The balance between the generations involved in this film was always weighted towards the new, but over time it became more so. After the decision was made to include the original crew in some opening scenes, several TOS actors declined. It’s been reported that Leonard Nimoy was approached to direct the film, but was told that there wasn’t time to make the changes in the script he requested, so he declined. Instead, David Carson, who had directed TNG episodes and other television, became the director of “Generations.”
The script was written by the team of Brannon Braga and Ronald D. Moore, young writer/producers whose first assignments were for TNG and then DS9. Berman had also asked TNG writers Maurice Hurley and Michael Piller to develop stories for the feature. Piller declined to engage in this competition, and Hurley’s story wasn’t chosen, though it was felt to be strong enough to consider for a subsequent feature.
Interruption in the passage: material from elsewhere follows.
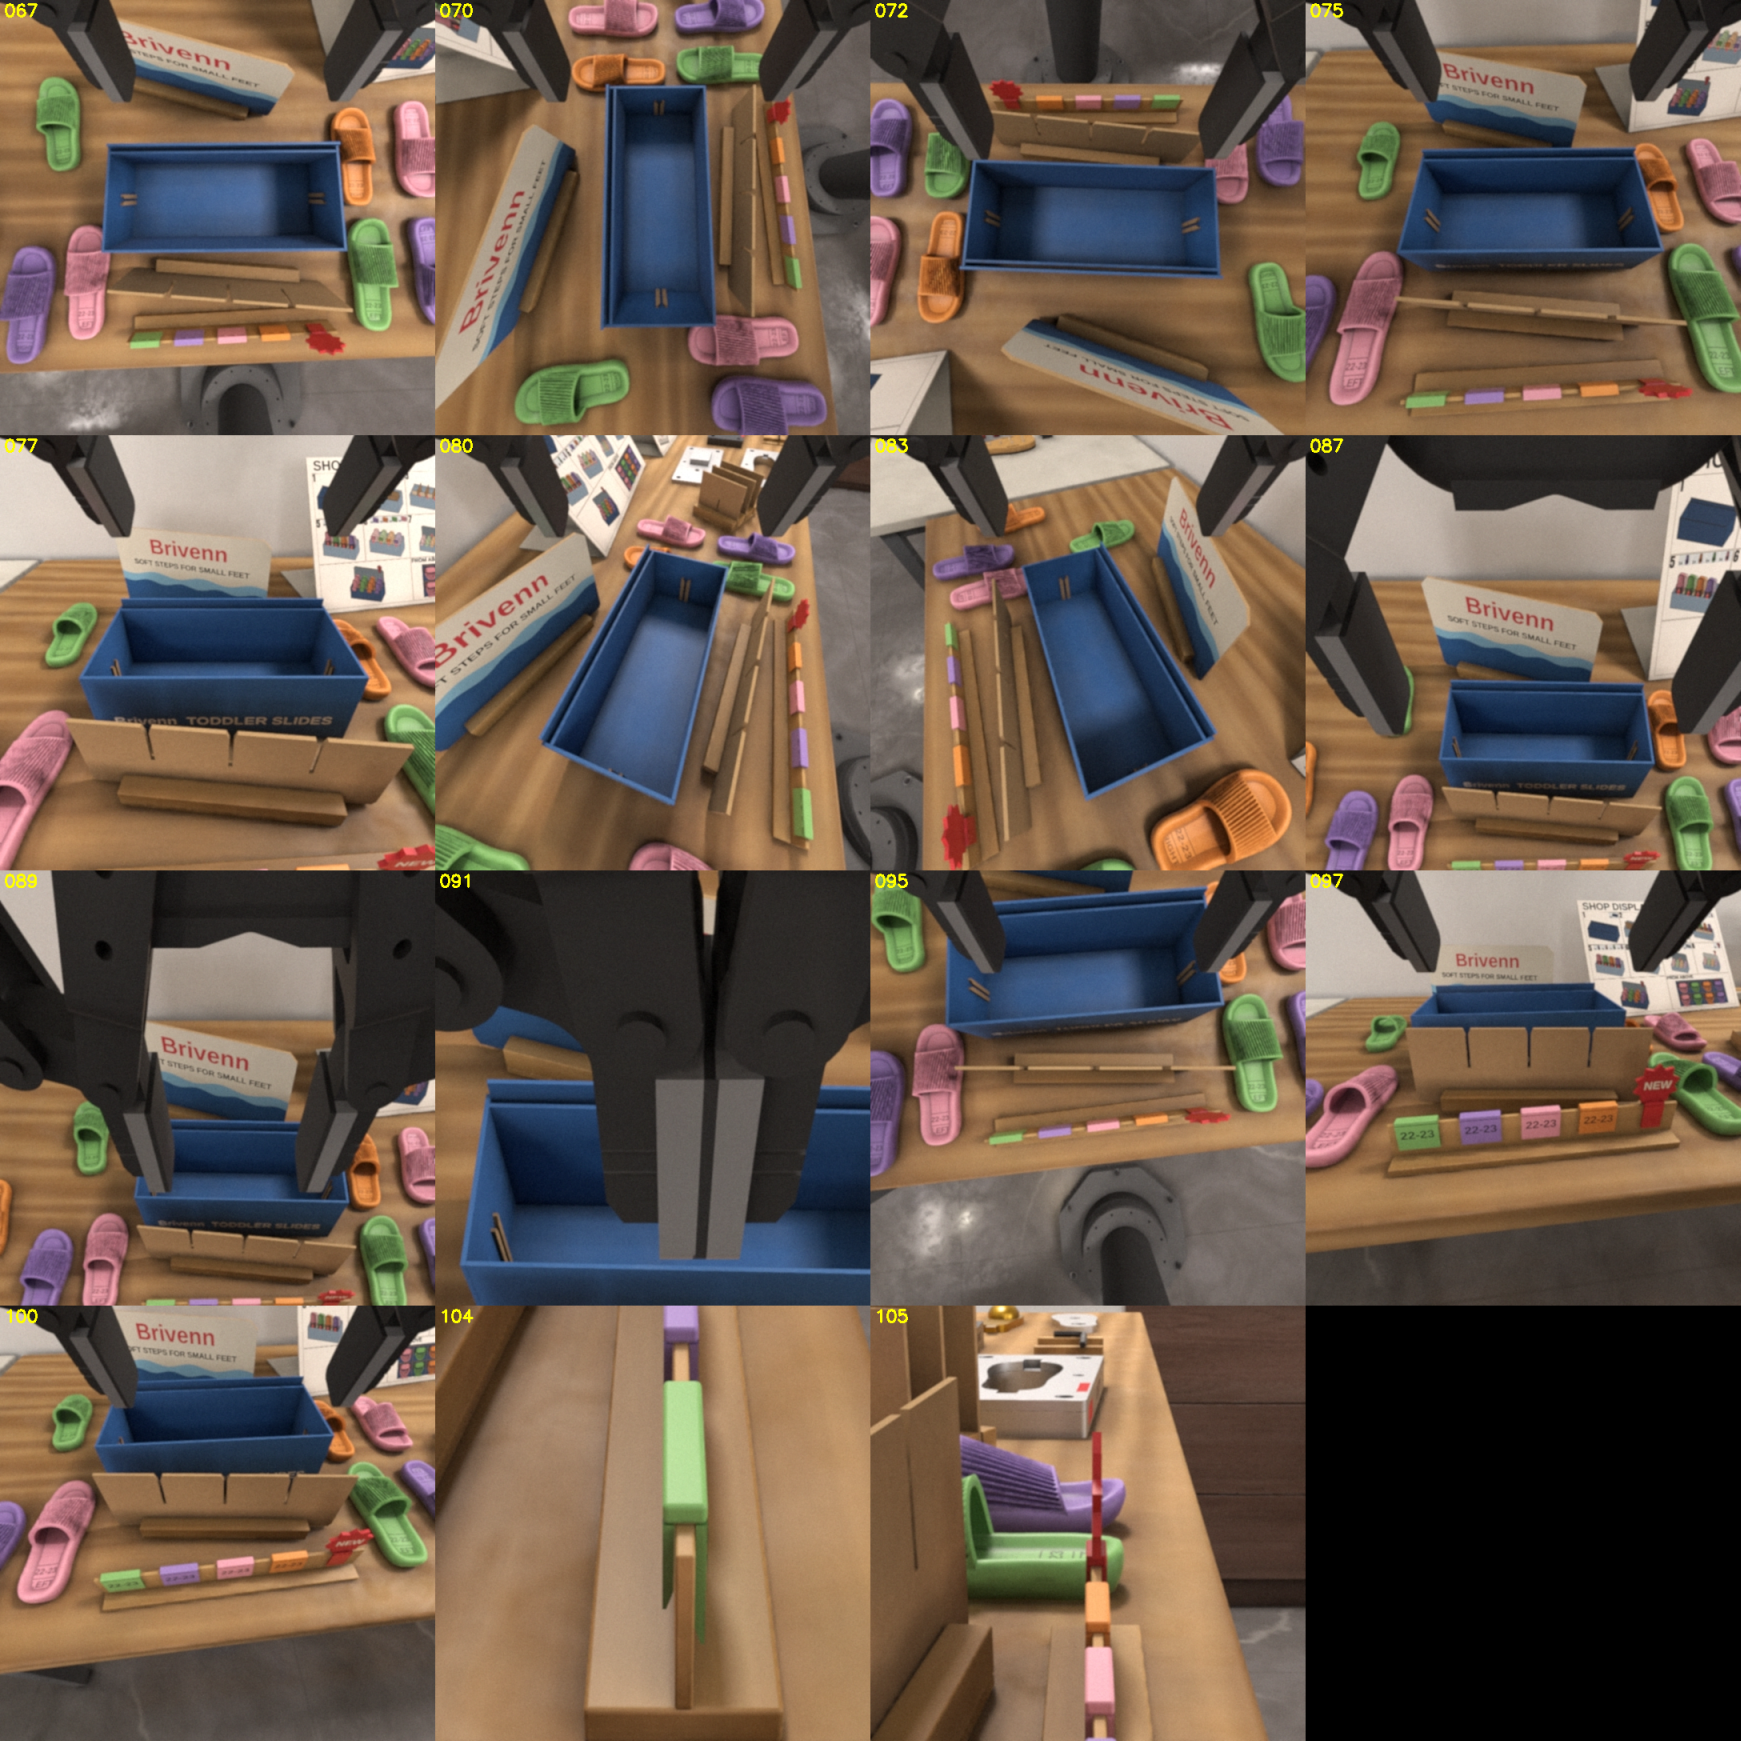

As Braga and Moore described the process (on the DVD commentary and in various interviews), it involved assembling certain pieces: getting Kirk and Picard together (despite a separation of some 80 years), Kirk’s death, the crash of TNG’s Enterprise-D, etc., while meeting studio demands that it be comprehensible to an audience that somehow didn’t know much about Star Trek, that it include the ever-popular Klingons, a larger-than-life villain like Khan, a comic turn for Data.
They also had to respond to the preferences of the main actors, William Shatner (as Captain Kirk) and Patrick Stewart (Captain Picard of the 24th century Enterprise-D.) For at least part of this time, Braga and Moore were also writing the TNG finale on television, the now classic “All Good Things…” There was even overlap in the filming of the last episode and filming scenes of the movie.